Em 2020, Holiday tenta a reeleição, agora pelo partido Patriota, também de Direita. Para a campanha, ele fez um rap parodiando a abertura da série cômica “Um Maluco no Pedaço” e a letra diz “O Movimento Negro vai ter que chorar de pé. Essa cadeira é minha e o negão é de fé”.

Em Salvador, capital da Bahia, Nestor Neto, ex-presidente da UBES (União Baiana de Estudantes Secundaristas), está no MDB desde 2003 e diz que o partido oferece mais oportunidades e liberdades para candidatos negros do que as legendas de Esquerda.

“O partido é constituído de caciques nos Estados, mas não vejo que exista falta de liberdade para tomarmos nossas posições. Não sinto nenhum tipo de resistência para as bandeiras que defendo. Já me posicionei contra as decisões do governo Temer e contra uma aliança com a Dilma, sem ter sido repreendido ou tolhido. A liberdade de posição nós temos”, conta Neto, que em 2020 disputa uma cadeira na Câmara dos Vereadores.

Pela legenda, ele já disputou campanhas para vice-prefeito e deputado estadual. Segundo o candidato, na Esquerda os negros têm menos espaço por conta das subdivisões e disputas internas.

“Esses candidatos negros, que vêm da classe trabalhadora, dos movimentos sociais, dos estudantes, não recebem na Esquerda nem oportunidades, nem prioridade. A Esquerda vê essas candidaturas como ‘barrigas de aluguel’, que vão trazer 500, 1 mil ou 2 mil votos para eleger as candidaturas que eles querem. Por isso, uma parte dos candidatos negros que não se enquadram numa militância ideológica, procuram os partidos de Direita e de Centro por ser mais fácil aprovar uma candidatura”, avalia.

“Eu, por exemplo, vim do movimento estudantil, atuei na criação de centros estudantis no ensino médio, mas tive meu nome vetado para filiação no PT, no PCO, no PCdoB, por conta de disputa de corrente ideológica”, considera.

Para a articuladora política Magda Gomes, a esquerda também tem perdido “terreno” por conta da superficialidade como trata as questões raciais. “A democracia deve considerar igualmente as agendas progressistas como urgência e emergência, todas as agendas são importantes, porém o debate antirracista não deve ser apenas uma hashtag, deve ser uma prática”, finaliza.

Como chegamos aos dados?

Nós analisamos as bases de dados oficiais do Tribunal Superior Eleitoral (TSE) do pleito municipal de 2016 a partir das candidaturas e do total de votos.

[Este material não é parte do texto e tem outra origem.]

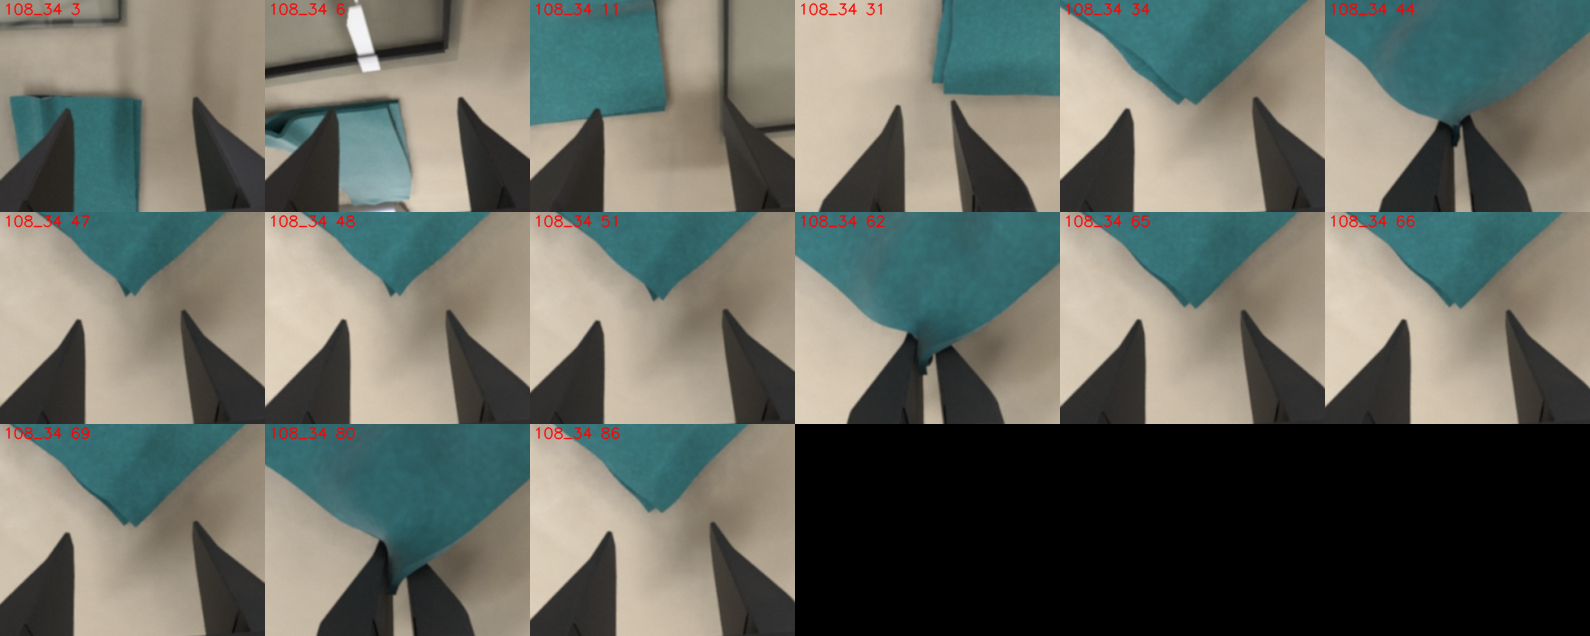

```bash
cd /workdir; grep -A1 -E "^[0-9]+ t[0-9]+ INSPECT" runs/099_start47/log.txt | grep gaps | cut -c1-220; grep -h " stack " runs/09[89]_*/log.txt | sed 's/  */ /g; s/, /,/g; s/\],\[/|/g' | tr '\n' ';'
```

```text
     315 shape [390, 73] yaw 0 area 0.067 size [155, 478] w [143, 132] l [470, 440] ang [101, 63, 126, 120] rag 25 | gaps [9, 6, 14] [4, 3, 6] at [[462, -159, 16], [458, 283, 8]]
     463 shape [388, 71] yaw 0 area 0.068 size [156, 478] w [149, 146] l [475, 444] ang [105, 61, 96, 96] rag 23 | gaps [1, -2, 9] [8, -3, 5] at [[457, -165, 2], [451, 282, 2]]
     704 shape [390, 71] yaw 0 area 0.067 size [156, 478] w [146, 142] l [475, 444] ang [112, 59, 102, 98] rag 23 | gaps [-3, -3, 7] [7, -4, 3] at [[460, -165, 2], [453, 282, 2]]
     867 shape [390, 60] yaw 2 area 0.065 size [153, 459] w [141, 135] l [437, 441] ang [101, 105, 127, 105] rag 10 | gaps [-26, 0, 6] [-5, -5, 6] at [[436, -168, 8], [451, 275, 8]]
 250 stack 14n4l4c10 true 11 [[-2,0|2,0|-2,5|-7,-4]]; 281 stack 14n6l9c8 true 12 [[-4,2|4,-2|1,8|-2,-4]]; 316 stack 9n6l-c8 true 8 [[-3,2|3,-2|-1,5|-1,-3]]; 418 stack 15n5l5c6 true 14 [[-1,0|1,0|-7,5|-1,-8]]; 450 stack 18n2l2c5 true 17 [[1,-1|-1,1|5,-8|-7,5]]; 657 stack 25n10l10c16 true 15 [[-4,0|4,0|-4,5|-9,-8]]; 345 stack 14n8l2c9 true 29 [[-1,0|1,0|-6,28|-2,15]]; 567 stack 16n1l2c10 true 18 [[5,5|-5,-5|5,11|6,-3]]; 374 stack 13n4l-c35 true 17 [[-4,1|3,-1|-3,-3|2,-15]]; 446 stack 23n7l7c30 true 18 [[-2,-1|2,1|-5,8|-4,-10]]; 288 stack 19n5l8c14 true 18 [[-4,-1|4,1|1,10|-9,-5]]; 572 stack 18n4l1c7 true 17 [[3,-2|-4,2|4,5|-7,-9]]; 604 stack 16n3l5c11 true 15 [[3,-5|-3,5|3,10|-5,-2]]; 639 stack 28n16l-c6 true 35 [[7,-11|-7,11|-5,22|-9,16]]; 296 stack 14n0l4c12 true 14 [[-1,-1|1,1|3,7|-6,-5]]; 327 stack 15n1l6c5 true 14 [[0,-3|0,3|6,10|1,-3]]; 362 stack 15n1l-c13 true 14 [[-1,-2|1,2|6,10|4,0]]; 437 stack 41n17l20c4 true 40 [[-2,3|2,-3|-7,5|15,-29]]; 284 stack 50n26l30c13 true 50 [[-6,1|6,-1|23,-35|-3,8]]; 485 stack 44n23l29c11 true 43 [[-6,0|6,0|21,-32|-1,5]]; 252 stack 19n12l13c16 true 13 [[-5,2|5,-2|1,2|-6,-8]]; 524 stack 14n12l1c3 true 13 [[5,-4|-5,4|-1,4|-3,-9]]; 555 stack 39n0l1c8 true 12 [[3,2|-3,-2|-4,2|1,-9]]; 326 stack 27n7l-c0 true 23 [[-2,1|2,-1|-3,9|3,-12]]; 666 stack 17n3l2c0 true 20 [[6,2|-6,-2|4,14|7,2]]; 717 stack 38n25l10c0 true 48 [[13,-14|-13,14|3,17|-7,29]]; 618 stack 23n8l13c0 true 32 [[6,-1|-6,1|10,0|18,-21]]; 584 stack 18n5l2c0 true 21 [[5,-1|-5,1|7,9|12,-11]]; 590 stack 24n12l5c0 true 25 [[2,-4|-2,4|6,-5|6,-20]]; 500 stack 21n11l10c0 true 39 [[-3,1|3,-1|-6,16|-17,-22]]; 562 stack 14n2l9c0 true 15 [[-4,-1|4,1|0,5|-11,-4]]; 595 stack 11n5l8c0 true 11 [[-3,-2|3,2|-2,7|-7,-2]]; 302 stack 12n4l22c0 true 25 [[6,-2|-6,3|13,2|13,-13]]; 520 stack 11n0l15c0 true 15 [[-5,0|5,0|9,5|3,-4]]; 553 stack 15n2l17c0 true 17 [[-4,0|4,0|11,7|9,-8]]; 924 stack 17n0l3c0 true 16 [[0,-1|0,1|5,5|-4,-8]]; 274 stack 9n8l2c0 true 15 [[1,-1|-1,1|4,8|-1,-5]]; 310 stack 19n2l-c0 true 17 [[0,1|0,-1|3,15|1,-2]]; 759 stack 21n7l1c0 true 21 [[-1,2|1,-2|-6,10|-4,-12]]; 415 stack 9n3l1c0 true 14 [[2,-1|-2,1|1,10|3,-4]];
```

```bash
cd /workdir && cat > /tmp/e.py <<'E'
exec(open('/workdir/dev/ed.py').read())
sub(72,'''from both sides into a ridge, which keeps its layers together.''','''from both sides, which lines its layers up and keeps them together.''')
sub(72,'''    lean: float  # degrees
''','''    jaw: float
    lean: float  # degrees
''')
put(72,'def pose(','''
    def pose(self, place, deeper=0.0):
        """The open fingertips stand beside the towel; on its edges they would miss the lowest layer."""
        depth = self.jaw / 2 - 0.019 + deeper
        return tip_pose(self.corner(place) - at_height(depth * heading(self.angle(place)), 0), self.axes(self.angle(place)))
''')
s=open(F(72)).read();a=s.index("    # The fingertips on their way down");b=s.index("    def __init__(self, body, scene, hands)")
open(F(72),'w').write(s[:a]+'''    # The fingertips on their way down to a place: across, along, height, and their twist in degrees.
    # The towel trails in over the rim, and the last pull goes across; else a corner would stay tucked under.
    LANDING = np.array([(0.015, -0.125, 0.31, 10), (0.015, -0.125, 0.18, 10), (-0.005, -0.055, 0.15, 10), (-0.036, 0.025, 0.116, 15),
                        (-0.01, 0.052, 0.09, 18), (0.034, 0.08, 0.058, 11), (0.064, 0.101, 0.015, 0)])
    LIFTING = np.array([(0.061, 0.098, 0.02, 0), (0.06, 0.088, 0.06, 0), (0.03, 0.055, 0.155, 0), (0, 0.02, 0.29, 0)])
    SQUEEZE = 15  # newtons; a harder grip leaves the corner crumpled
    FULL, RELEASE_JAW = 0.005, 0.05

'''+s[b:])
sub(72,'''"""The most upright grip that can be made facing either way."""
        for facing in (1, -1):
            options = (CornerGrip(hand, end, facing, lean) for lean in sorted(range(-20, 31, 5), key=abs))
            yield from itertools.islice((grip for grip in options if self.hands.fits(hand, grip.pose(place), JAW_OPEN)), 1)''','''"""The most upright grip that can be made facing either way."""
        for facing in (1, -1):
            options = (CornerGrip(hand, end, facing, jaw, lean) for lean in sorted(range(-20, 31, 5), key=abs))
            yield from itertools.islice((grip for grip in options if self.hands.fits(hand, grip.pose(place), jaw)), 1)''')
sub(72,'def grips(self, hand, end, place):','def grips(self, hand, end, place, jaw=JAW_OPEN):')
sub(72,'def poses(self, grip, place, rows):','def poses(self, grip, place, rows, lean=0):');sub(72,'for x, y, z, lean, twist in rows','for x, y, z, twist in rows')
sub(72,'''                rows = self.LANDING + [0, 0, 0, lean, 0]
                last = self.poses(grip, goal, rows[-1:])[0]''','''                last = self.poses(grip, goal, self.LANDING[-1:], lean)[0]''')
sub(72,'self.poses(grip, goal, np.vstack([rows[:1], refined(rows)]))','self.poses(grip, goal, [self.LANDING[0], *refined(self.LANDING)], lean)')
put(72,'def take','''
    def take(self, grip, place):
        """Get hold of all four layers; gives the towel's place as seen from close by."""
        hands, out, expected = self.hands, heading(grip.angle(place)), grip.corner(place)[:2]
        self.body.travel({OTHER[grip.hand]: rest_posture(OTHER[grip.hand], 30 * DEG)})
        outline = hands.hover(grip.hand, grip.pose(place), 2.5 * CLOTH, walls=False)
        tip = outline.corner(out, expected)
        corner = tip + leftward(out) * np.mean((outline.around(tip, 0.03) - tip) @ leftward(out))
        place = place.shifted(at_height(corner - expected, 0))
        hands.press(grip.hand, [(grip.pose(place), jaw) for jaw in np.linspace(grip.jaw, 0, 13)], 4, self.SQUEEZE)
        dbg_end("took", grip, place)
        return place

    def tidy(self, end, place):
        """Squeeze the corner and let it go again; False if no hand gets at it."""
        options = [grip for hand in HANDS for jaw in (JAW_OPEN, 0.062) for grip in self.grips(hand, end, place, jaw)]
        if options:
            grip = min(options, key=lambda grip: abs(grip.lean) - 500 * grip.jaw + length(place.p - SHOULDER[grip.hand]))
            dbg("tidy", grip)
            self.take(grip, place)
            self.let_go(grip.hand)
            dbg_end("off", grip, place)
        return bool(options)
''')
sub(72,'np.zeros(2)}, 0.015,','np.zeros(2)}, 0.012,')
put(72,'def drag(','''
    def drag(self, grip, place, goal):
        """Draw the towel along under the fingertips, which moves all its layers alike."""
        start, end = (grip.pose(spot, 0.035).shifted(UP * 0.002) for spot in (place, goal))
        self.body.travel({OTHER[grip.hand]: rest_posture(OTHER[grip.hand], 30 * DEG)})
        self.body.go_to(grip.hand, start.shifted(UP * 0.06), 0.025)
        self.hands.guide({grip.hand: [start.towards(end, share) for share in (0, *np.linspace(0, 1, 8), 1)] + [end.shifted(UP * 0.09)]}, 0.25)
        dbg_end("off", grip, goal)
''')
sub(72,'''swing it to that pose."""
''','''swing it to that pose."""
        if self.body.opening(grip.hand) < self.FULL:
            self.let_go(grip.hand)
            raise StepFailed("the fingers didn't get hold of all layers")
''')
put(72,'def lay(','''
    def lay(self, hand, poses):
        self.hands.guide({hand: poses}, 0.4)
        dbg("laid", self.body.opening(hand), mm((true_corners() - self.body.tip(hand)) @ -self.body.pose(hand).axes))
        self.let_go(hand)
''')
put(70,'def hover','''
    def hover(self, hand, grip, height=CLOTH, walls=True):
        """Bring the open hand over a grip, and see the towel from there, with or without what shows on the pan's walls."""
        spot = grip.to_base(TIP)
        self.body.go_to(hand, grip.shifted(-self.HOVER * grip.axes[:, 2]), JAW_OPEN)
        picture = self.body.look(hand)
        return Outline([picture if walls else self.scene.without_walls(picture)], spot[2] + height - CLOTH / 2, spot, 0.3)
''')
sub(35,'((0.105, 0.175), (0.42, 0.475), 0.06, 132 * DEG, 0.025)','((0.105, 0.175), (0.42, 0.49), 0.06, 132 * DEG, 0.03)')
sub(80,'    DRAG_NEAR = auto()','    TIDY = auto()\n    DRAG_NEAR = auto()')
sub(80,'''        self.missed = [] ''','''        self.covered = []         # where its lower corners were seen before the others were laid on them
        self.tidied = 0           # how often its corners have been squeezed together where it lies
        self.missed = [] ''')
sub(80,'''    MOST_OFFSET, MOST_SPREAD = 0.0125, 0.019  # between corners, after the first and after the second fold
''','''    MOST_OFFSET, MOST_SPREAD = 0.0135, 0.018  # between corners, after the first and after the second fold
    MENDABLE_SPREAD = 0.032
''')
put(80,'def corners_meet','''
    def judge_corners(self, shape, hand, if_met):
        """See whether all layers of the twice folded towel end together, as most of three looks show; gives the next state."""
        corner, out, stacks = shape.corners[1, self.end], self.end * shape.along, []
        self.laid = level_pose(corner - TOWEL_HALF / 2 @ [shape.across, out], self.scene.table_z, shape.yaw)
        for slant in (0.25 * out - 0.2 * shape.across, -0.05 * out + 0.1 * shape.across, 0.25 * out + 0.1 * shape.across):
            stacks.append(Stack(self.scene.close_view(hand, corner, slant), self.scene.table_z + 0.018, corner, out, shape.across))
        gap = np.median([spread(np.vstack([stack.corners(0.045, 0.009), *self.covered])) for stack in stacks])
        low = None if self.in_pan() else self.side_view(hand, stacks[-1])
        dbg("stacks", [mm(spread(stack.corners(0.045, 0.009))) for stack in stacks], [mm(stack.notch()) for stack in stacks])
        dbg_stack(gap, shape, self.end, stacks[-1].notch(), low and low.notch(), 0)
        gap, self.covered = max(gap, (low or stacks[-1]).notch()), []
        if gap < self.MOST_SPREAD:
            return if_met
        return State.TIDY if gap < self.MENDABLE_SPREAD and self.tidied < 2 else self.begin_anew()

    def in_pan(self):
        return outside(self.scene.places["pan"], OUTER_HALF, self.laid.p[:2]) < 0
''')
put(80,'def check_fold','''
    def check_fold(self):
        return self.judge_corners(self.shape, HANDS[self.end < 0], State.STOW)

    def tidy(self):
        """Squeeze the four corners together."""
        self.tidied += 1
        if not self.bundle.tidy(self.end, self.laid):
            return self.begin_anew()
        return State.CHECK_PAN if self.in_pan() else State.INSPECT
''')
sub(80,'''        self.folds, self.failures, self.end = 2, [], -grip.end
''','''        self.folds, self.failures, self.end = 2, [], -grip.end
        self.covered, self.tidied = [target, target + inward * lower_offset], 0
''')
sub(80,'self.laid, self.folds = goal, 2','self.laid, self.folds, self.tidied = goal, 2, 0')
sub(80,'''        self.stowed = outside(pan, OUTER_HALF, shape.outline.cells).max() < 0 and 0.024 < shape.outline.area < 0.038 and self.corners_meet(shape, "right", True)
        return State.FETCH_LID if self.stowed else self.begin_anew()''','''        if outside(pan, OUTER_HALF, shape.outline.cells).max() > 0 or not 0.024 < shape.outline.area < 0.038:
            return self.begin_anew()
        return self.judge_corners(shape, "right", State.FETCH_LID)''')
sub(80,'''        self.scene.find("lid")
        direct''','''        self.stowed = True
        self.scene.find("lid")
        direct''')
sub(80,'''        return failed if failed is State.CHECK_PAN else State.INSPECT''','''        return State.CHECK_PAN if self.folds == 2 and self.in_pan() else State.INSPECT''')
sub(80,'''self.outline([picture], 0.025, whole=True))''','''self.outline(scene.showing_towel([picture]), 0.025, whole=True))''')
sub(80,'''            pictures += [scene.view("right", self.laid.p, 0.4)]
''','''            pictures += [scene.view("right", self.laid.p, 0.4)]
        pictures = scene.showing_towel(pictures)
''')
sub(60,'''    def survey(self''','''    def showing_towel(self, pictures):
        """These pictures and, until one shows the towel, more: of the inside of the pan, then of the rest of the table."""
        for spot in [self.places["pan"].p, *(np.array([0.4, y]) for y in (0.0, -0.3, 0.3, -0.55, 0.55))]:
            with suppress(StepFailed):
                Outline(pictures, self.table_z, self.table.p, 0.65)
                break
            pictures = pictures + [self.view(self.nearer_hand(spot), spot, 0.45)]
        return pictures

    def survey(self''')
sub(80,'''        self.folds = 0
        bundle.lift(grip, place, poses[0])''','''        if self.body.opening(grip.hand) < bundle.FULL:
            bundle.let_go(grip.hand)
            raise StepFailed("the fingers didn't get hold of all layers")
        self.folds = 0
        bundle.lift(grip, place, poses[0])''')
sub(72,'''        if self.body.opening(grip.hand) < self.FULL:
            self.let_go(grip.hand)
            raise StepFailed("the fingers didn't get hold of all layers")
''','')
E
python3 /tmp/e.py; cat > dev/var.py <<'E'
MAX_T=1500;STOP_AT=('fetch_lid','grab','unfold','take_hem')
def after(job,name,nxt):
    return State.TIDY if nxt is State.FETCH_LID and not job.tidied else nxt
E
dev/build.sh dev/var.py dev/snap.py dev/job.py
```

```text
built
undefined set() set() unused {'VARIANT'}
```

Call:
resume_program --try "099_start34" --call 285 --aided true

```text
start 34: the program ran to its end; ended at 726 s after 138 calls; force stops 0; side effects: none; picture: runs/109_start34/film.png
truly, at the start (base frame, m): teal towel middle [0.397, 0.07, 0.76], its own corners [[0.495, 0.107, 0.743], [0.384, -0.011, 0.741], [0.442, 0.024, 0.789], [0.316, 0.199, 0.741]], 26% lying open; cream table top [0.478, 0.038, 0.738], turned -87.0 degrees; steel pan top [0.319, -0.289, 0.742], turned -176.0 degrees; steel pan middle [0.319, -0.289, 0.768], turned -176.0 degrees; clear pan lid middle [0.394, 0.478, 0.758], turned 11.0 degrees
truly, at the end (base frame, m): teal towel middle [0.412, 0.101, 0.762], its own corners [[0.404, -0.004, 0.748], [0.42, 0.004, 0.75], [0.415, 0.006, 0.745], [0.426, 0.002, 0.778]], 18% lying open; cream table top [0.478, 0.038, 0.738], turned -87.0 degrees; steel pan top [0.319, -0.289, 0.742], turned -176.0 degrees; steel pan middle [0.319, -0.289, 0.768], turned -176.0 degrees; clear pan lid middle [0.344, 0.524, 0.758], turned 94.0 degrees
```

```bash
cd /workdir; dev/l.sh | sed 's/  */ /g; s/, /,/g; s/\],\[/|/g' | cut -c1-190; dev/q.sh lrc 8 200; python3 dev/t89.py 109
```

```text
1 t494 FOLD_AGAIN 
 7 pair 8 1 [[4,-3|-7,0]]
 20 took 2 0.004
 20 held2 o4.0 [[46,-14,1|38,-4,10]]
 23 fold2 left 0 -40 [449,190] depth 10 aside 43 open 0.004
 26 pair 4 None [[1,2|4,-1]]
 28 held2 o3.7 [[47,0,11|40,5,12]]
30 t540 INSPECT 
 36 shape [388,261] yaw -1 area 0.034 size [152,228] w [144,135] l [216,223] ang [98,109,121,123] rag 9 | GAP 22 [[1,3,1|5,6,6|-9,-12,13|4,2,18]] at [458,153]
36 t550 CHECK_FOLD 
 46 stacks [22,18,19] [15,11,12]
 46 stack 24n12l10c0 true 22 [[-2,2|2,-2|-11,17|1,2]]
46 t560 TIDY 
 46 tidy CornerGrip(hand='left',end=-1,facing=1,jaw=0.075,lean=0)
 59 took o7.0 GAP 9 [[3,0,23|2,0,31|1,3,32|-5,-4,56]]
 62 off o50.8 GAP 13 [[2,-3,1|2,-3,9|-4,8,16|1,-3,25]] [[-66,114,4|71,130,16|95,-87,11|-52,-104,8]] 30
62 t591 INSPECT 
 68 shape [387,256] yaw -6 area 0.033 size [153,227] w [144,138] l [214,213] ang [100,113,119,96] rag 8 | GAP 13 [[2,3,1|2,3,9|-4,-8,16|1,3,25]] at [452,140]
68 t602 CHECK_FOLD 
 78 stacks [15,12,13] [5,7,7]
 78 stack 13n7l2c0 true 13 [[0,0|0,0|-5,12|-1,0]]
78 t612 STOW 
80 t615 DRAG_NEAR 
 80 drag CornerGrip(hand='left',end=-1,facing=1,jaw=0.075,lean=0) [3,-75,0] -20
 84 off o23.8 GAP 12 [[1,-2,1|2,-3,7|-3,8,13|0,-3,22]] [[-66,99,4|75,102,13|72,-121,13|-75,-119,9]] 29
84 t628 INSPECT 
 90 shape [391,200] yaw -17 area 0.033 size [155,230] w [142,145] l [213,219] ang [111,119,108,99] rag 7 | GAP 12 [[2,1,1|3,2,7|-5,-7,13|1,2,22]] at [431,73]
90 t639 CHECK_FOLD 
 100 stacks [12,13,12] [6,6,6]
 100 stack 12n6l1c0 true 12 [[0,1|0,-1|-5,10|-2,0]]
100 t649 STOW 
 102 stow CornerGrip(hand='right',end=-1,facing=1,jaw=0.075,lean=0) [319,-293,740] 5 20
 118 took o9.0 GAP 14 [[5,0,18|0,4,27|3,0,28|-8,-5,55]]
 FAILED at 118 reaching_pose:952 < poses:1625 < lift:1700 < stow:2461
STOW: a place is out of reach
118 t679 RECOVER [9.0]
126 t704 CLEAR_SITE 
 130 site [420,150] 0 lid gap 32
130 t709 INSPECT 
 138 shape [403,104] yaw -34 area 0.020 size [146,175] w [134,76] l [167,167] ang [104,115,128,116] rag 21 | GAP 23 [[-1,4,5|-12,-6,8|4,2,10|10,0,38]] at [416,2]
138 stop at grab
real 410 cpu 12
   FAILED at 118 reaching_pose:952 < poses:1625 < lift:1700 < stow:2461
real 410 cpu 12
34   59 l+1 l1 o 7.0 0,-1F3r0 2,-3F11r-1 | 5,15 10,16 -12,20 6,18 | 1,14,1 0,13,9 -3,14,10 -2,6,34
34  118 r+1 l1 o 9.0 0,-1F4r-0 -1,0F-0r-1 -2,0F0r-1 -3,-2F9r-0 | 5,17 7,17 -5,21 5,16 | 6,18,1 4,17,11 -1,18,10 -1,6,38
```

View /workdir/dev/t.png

Relacionamos cada uma delas pelo número sequencial do candidato para sabermos quais candidatos foram eleitos. Posteriormente, uma classificação do posicionamento político de cada partido foi realizada pelo professor Luis Augusto do Instituto de Estudos Sociais e Políticos da Universidade do Estado do Rio de Janeiro (Uerj). Cada partido foi classificado como de “Direita”, “Centro” e “Esquerda”.

As candidaturas analisadas foram apenas as aptas, com processos deferidos e de eleições ordinárias, com informações para valores e eleições. As análises descritivas e de distribuição foram realizadas de forma direta com a base de dados final encontrada para o estados do Rio de Janeiro.

Texto atualizado as 14h10 de 11 de novembro de 2020 para correção de informações. Todos os dados usados na reportagem referem-se ao estado do Rio de Janeiro.

Esta reportagem faz parte da cobertura das Eleições Municipais no Brasil com recorte de raça, produzida em parceria com o Alma Preta.